Day-Wilson, however, does not plan to change his mind.

« I’m not really too worried about what I did last year. It’s just that it matters now. Like it’s present. So it’s just that I stay locked up and keep the even hungry, » she said.

Day-Wilson goes up for a layup at the Globl Jam tournament in Toronto. (HO-Globl Jam/The Canadian Press)

teeming with confidence

Day-Wilson first picked up a basketball during an after-school program at the Falstaff Community Center near the tough Jane-and-Finch intersection.

She says it was love on the first dribble. Elsewhere on that pitch, Day-Wilson’s godfather Patrick Shaw and another coach saw that insatiable appetite — and huge potential.

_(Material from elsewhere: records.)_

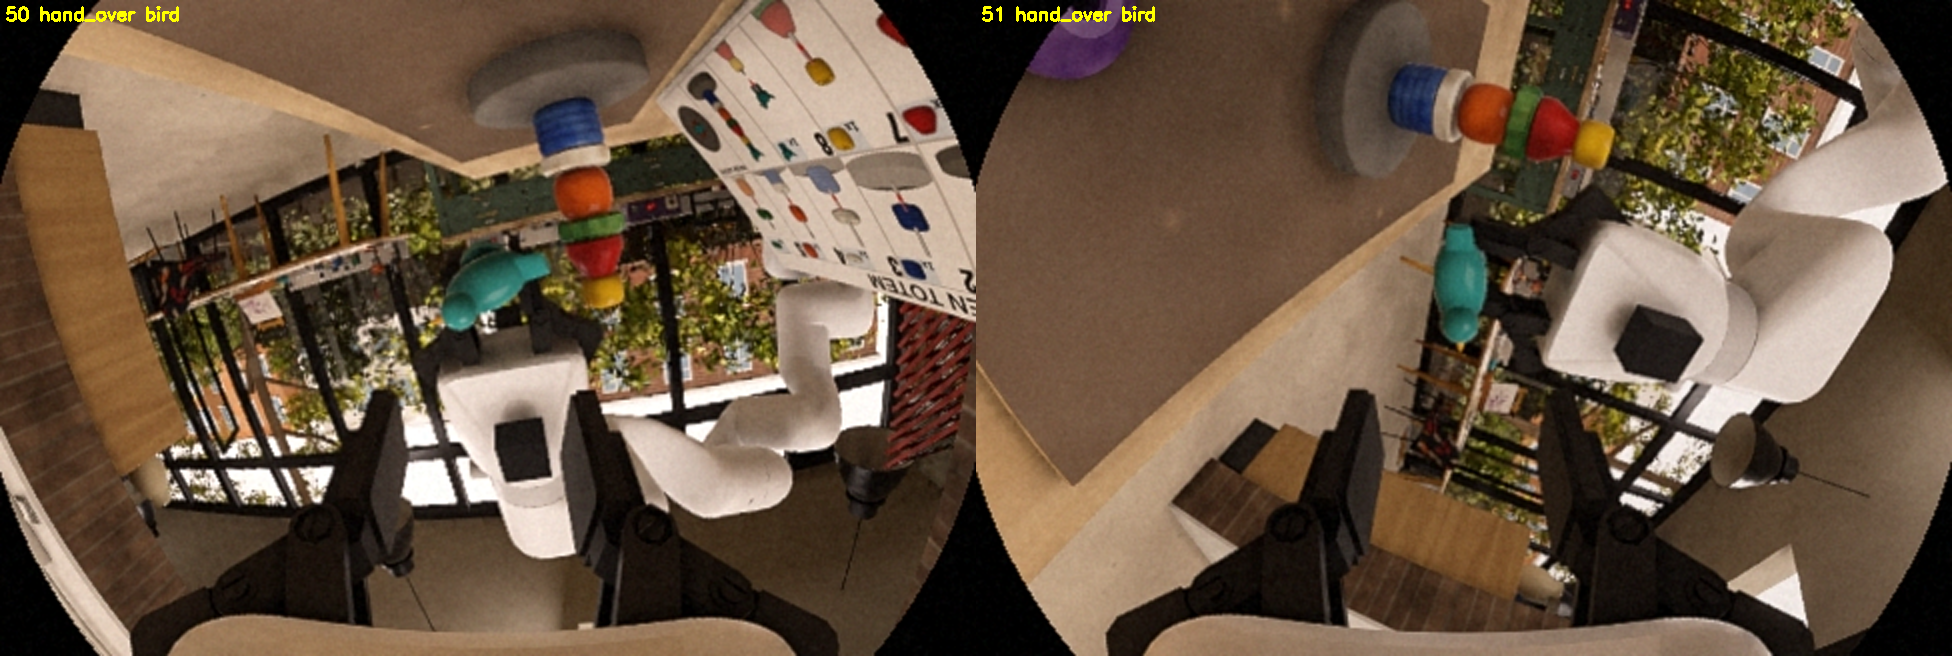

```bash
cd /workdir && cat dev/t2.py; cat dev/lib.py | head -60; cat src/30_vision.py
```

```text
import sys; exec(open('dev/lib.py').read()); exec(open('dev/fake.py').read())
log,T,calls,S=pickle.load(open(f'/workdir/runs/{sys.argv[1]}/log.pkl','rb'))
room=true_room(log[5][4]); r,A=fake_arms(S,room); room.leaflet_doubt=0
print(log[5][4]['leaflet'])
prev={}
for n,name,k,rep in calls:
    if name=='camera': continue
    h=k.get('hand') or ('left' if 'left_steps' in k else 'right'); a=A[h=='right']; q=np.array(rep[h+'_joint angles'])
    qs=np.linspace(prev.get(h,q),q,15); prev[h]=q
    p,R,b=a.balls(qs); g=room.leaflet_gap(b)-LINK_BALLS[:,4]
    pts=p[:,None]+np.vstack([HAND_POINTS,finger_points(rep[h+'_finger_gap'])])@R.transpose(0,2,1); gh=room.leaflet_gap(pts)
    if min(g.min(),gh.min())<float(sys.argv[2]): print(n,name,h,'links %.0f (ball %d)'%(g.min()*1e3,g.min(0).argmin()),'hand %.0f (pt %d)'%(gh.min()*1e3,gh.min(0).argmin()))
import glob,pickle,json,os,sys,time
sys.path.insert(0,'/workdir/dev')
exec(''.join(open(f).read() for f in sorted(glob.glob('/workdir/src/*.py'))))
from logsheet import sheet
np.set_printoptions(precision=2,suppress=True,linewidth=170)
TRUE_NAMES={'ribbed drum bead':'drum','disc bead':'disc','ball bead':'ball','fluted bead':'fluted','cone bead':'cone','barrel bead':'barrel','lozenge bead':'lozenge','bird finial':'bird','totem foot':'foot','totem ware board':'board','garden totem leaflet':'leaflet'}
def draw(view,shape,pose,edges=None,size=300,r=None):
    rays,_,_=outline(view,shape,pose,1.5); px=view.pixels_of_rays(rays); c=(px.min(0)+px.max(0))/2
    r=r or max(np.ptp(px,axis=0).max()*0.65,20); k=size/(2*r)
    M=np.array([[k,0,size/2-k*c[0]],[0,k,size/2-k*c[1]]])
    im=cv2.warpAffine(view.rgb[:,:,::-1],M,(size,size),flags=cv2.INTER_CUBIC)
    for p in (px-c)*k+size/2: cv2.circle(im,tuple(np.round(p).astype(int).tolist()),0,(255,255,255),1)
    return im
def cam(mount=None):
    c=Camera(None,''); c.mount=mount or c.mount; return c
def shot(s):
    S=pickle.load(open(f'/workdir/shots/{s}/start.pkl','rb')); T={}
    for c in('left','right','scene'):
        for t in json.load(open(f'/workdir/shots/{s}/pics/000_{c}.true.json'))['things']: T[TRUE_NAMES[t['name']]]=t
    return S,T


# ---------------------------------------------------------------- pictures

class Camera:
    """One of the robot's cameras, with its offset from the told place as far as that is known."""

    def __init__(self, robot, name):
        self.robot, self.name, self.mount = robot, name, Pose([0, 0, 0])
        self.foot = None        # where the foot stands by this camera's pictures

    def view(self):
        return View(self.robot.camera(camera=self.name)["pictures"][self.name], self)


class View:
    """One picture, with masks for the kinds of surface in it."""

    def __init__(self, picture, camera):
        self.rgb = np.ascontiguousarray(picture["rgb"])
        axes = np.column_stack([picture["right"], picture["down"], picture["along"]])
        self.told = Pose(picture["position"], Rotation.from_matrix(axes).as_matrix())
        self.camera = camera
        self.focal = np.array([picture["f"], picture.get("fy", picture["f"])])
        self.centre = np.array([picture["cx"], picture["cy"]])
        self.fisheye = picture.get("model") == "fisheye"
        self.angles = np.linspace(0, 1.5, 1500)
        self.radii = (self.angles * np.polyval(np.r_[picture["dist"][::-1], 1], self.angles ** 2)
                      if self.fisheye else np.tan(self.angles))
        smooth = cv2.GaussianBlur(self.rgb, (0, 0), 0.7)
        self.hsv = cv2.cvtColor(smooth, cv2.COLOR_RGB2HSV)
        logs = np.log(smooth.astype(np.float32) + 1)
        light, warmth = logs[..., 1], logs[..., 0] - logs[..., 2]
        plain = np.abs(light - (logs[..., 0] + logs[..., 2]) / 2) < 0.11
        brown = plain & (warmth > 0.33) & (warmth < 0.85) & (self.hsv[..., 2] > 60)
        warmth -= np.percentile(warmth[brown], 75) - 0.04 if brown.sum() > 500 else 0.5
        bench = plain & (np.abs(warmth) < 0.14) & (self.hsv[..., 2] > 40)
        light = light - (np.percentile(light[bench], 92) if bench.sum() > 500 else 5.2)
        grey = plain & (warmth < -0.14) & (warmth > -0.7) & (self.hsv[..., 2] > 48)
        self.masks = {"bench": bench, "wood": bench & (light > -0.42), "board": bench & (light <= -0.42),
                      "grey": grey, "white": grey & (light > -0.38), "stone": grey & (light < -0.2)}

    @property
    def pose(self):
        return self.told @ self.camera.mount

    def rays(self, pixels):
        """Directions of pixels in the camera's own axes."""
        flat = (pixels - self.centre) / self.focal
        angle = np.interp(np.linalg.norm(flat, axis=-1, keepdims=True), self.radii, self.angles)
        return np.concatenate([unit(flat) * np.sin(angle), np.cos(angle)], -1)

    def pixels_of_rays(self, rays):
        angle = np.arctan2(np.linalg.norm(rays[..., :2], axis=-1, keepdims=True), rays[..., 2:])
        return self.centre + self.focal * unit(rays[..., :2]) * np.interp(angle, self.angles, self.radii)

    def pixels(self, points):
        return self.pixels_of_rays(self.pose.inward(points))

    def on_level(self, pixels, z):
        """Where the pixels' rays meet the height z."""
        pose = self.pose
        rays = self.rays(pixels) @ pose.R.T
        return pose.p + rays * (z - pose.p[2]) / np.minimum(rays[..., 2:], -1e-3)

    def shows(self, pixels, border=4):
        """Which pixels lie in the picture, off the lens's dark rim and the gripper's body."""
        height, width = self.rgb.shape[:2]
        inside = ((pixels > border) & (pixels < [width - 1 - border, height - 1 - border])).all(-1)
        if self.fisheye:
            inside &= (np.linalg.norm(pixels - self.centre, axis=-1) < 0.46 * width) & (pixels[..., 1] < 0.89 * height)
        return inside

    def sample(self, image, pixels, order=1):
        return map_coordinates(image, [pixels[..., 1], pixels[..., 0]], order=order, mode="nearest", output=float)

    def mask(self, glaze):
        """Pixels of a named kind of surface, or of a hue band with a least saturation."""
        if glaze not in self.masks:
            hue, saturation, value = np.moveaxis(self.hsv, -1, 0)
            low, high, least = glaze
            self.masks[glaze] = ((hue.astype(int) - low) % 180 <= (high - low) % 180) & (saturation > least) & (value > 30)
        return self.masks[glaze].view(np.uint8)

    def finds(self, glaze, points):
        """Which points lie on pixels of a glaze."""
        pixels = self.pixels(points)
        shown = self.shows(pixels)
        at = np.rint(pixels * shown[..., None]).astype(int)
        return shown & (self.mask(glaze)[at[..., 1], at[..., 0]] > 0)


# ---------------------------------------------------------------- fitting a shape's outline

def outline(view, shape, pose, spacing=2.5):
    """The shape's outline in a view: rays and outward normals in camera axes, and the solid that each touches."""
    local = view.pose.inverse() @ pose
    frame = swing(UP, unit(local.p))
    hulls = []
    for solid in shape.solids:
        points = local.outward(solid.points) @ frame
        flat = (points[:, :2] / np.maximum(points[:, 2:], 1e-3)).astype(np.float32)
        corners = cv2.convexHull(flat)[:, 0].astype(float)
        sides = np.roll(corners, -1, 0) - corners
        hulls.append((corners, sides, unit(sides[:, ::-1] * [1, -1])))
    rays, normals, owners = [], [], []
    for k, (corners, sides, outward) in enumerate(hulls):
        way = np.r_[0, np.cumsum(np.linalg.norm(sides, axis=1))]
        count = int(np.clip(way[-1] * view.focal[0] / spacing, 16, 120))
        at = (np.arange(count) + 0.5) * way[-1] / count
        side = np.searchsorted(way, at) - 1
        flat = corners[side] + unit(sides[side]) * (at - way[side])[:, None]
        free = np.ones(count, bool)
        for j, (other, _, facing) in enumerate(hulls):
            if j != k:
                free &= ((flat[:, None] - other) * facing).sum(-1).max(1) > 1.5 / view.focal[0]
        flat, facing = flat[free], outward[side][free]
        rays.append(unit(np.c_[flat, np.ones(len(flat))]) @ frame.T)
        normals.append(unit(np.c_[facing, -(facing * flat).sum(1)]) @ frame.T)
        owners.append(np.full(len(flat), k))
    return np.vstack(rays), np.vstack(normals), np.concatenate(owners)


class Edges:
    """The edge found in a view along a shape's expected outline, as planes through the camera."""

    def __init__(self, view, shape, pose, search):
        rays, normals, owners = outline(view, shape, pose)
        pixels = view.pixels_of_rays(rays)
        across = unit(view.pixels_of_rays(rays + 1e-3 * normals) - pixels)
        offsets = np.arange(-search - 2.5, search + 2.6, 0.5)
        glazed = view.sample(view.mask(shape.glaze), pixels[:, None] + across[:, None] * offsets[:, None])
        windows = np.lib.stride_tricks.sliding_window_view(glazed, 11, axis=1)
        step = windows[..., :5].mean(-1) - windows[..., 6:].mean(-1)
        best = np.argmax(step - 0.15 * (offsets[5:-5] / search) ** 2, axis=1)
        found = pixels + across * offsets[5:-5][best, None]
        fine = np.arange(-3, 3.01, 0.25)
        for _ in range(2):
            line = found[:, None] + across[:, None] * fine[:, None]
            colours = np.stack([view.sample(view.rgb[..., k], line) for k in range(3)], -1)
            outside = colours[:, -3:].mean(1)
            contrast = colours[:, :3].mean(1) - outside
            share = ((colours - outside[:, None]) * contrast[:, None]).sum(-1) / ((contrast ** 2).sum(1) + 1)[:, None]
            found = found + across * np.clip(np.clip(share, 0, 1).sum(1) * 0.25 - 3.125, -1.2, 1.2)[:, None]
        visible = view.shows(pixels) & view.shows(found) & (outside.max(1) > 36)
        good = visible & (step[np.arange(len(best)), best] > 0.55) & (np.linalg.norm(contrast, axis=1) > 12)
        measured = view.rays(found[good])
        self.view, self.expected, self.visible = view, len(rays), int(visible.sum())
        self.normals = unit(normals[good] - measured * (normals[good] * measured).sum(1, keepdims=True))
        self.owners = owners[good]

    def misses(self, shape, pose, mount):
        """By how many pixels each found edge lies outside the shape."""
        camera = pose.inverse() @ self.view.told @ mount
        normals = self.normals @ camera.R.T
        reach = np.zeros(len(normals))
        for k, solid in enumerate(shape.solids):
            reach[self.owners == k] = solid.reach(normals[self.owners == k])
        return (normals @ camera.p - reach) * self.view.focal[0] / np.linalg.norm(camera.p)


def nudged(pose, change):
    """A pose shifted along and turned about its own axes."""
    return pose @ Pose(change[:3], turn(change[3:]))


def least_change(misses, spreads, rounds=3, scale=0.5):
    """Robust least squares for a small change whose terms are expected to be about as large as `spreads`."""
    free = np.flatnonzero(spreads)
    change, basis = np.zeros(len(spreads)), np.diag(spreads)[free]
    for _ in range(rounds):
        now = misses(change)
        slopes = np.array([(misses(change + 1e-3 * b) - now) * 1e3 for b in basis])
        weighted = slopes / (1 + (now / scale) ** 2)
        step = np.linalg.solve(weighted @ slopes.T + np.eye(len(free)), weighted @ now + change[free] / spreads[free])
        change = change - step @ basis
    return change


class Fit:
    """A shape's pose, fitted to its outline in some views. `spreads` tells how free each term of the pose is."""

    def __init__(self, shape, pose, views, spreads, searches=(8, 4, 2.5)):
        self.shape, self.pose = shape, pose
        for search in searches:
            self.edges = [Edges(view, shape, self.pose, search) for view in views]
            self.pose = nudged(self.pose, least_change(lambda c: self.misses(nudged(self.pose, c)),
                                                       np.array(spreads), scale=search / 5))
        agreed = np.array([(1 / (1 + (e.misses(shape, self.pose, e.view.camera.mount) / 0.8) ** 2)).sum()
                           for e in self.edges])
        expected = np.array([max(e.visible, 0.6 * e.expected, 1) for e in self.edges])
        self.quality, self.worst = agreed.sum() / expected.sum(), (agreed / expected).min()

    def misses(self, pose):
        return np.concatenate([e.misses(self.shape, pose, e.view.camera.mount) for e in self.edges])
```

« They just came up to me. They’re like, ‘Man, you get it.’ I ended up staying at the gym until bedtime, you know? And, they just said, like, I had a good work ethic, and I didn’t even have any skills at all. the time, » Day-Wilson recalled.

It was around 6th grade that Day-Wilson first took up competitive play, in which she said she « gave the business » to a group of players who had finished college and were playing professionally abroad.

« And then I had a game where I finished with about 30 points. Also, it came down to the last shot, » she recalled in another instance. « I’m like, yeah, I’m ready for this. It was a great moment. And I was just like, there’s a lot of times in my life where this has happened. So I’ve always been ready . And I think Patrick over the years has groomed me. »

Shaw shared Day-Wilson’s confidence. First, he signed her up in a league with boys, which Day-Wilson says — who started on her team, much to the chagrin of some parents — only increased her belief in her Game.

When that became obsolete, Shaw formed a prep team called Sisters Keeper for Day-Wilson, who also played at Crestwood Preparatory College in Toronto.

« I said basketball changed my life, but [Shaw] also changed my life because he just gave me a chance and believed in me from day one. It’s like there’s no better feeling than someone really trying to push you to your highest potential. And he knew what I was capable of doing and I’m doing it now, » Day-Wilson said.

Rapid rise of the national team

Day-Wilson didn’t make her national team debut until the 2021 Under-19 World Cup, where she came out strong leading the team with 18.1 points and 5.7 assists per game en route to a fifth-place finish.

The outburst quickly earned Day-Wilson a spot in the U-23 squad a year later. Once again she played a key role with 19 points and nine points in the gold medal win over France. It was the first time she had played basketball at home since before the pandemic.

Carly Clarke, head coach and assistant for Canada’s senior under-23 team, called Day-Wilson a « fun » player to work with.

« She’s one of the smallest players on the pitch, but you wouldn’t know that. She’s fierce, she’s creative. And she can go and create something for herself, create someone something for someone. one other and [she] is not afraid of any challenge or confrontation, » Clarke said.

Day-Wilson didn’t make the senior squad in her recent fourth-place finish at the World Cup, but she could now be aiming for the 2024 Paris Olympics after getting her feet wet the past two summers.

« It was a great feeling and I can’t wait to do it again, » she said. « But it just gives people confidence that no matter where you’re from, you can do it from anywhere. »

She says her ultimate basketball goal is to play in the WNBA, « keep doing what I love » and « own a big house one day. »

« She just wants me to be awesome »

For now, at Duke, she plays alongside fellow Canadian Emma Koabel, a freshman from Port Colborne, Ont.

« She’s my little sister, » Day-Wilson said. « I take care of her. It’s kind of like a mentor vibe. … And she’s in the same position I was in last year. So it’s just me giving her some advice, some motivation to keep it going. »

As a point guard, Day-Wilson’s biggest step in his second season will be integrating the many new players Duke has brought in as he seeks to return to March Madness.

So Lawson’s expectations only increased.

« She’s tough on me. She’s really tough on me, but she just wants me to be awesome, » Day-Wilson said.

If her recent trajectory is any indication, Day-Wilson is up for the challenge.